Wednesday, March 6, 2002
San Diego Council’s Ballpark Discussions Violated Brown Act—C.A.
By KENNETH OFGANG, Staff Writer/Appellate Courts
The San Diego City Council violated California’s open meetings law by discussing a broad array of topics related to the city’s proposed downtown baseball stadium at closed sessions, the Fourth District Court of Appeal ruled yesterday.
Affirming a declaratory judgment and injunction issued by San Diego Superior Court Judge Judith McConnell prior to her elevation to the Court of Appeal, Div. One held that the complexity of the downtown redevelopment plan of which the ballpark is part does not justify departure from the strict legal limits on the city’s ability to conduct public business in private.
“We believe the City Council’s view that no detailed disclosures should be required before closed sessions may be held to discuss a complex overall real estate based transaction is inconsistent with the express statutory requirements of” the Ralph M. Brown Act, Justice Richard Huffman wrote.
Huffman cited Government Code Sec. 54956.8, which permits a local government body to discuss real estate transactions in secret provided that the property and the persons with whom the city is dealing are publicly identified. He also pointed to Sec. 54954.2(a), which requires that “items to be discussed in closed session” be included in the agenda that must be posted for every meeting.
The decision was a victory for Melvin Shapiro, a civic activist who has been raising questions about the ballpark plan going back almost to its inception.
San Diego voters approved a measure in 1998, shortly after their Padres won the National League championship for the first time in 14 years, authorizing the city to work with the team and various other entities to build the ballpark as part of a large redevelopment project in the Centre City East area.
Construction of the stadium resumed last week after a litigation-related halt of nearly two years.
Lawsuits and investigations failed to stop the ballpark, although former City Councilwoman Valerie Stallings resigned in January of last year after pleading guilty to two federal misdemeanor charges related to taking gifts from Padres owner John Moores while casting votes on the ballpark. Moores was cleared of any wrongdoing.

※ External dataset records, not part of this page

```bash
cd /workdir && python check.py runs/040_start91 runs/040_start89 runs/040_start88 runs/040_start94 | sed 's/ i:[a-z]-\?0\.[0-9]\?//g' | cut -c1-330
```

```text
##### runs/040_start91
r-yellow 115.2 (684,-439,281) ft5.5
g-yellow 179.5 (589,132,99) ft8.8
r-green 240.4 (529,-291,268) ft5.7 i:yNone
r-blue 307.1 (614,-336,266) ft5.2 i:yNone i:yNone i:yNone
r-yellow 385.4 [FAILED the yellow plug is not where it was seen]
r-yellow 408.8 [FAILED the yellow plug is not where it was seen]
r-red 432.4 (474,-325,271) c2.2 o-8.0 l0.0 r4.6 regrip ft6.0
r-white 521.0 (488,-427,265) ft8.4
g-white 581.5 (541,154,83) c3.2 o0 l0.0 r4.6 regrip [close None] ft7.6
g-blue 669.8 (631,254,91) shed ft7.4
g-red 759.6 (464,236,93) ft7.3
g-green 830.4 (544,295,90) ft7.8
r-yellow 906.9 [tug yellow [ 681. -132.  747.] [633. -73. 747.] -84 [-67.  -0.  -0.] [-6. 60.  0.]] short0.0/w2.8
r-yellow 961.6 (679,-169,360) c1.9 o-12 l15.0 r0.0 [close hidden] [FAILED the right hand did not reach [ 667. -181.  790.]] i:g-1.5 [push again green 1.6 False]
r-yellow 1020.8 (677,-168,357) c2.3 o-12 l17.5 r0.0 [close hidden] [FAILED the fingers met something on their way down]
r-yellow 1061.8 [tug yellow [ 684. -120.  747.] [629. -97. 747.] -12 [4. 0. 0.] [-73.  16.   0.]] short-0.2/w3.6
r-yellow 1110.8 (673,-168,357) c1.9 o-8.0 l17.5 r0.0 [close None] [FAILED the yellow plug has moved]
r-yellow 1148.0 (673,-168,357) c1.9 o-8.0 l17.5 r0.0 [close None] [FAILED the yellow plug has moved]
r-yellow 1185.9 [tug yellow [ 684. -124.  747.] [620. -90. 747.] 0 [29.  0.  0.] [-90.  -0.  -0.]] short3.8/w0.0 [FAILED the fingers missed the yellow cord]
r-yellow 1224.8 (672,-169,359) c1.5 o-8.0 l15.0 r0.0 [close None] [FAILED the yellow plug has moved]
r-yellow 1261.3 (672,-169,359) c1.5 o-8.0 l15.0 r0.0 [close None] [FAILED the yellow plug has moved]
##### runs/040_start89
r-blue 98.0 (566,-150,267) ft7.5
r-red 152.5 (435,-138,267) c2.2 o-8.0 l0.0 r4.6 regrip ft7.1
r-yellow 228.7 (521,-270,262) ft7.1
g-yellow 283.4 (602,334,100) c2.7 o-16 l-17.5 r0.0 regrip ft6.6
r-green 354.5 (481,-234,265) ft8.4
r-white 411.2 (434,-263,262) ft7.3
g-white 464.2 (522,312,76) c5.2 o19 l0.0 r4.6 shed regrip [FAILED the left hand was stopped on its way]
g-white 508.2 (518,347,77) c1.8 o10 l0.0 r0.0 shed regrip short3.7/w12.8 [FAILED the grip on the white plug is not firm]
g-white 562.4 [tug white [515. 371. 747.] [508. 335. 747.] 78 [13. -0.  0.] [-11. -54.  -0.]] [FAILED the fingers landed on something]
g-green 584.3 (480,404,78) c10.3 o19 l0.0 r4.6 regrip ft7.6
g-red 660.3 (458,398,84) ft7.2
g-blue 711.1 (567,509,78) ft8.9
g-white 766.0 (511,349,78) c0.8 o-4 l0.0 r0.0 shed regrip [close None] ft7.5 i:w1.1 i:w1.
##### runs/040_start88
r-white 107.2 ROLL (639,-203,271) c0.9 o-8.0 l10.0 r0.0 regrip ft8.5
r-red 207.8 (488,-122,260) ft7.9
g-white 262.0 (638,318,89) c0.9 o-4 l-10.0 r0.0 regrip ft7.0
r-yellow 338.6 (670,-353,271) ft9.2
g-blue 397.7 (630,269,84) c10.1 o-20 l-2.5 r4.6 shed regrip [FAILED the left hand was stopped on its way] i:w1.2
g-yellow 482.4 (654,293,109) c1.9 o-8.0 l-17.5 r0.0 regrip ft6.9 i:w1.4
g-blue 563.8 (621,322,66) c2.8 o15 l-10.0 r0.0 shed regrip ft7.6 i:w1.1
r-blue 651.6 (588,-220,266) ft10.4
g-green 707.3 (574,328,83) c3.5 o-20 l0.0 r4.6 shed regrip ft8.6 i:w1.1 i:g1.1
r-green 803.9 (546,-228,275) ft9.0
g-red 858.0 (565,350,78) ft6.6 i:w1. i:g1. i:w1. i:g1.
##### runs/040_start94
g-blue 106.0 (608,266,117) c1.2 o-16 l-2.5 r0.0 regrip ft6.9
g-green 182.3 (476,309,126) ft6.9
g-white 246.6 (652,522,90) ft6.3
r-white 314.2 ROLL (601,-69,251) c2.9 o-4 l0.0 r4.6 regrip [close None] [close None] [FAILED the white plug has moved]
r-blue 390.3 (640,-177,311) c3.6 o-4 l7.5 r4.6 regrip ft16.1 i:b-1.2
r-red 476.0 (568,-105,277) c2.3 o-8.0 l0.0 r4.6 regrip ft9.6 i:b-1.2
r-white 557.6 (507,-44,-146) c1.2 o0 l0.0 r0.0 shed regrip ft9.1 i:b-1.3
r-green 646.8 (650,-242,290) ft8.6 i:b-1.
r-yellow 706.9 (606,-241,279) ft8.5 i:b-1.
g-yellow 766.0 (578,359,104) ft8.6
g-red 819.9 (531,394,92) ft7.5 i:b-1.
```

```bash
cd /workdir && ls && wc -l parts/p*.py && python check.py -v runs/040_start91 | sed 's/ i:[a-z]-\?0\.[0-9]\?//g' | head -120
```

McConnell found that the council violated the Brown Act on a number of occasions between December 1998 and September 1999 by, among other things, failing to identify who was representing the city in property negotiations, who they were meeting with, and what specific parcels of property they were meeting about and discussing matters in closed session that were outside the scope of the real-estate exception to the “sunshine” requirement.
The law allows a local legislative body to meet with its real estate negotiators regarding price and terms of payment for the sale, purchase, exchange, or lease of identified real property.
McConnell found that the city had illegally used the Sec. 54956.8 exception, however, to discuss such tangential matters as the hiring of a ballpark manager, an environmental impact report, financing, naming rights, and the effects of redevelopment on the homeless.
She further concluded that an injunction against future violations was necessary. Among other things, she ordered the council to post specific descriptions of ballpark-related matters considered in closed session, rather than the general description which it had repeated on 16 occasions, which said “In the matter of authorizing the City Manager to negotiate with designated representatives from the San Diego Padres and the San Diego Unified Port District regarding real property interests in the East Village area of downtown San Diego, and at Qualcomm Stadium in the City of San Diego.”
The city, which changed some of its practices with regard to Brown Act compliance in 1999, argued on appeal that the injunction was unnecessary, but Huffman disagreed.
“We believe that the trial court was justified in concluding that the City Council’s conduct in pursuing its contentions that it may interpret and adjust the requirements of the Brown Act as it sees fit, in dealing with a particular project, clearly demonstrates that… violations have occurred or will reasonably probably occur in the immediate future,” the jurist wrote.
The case is Shapiro v. San Diego City Council, D037323.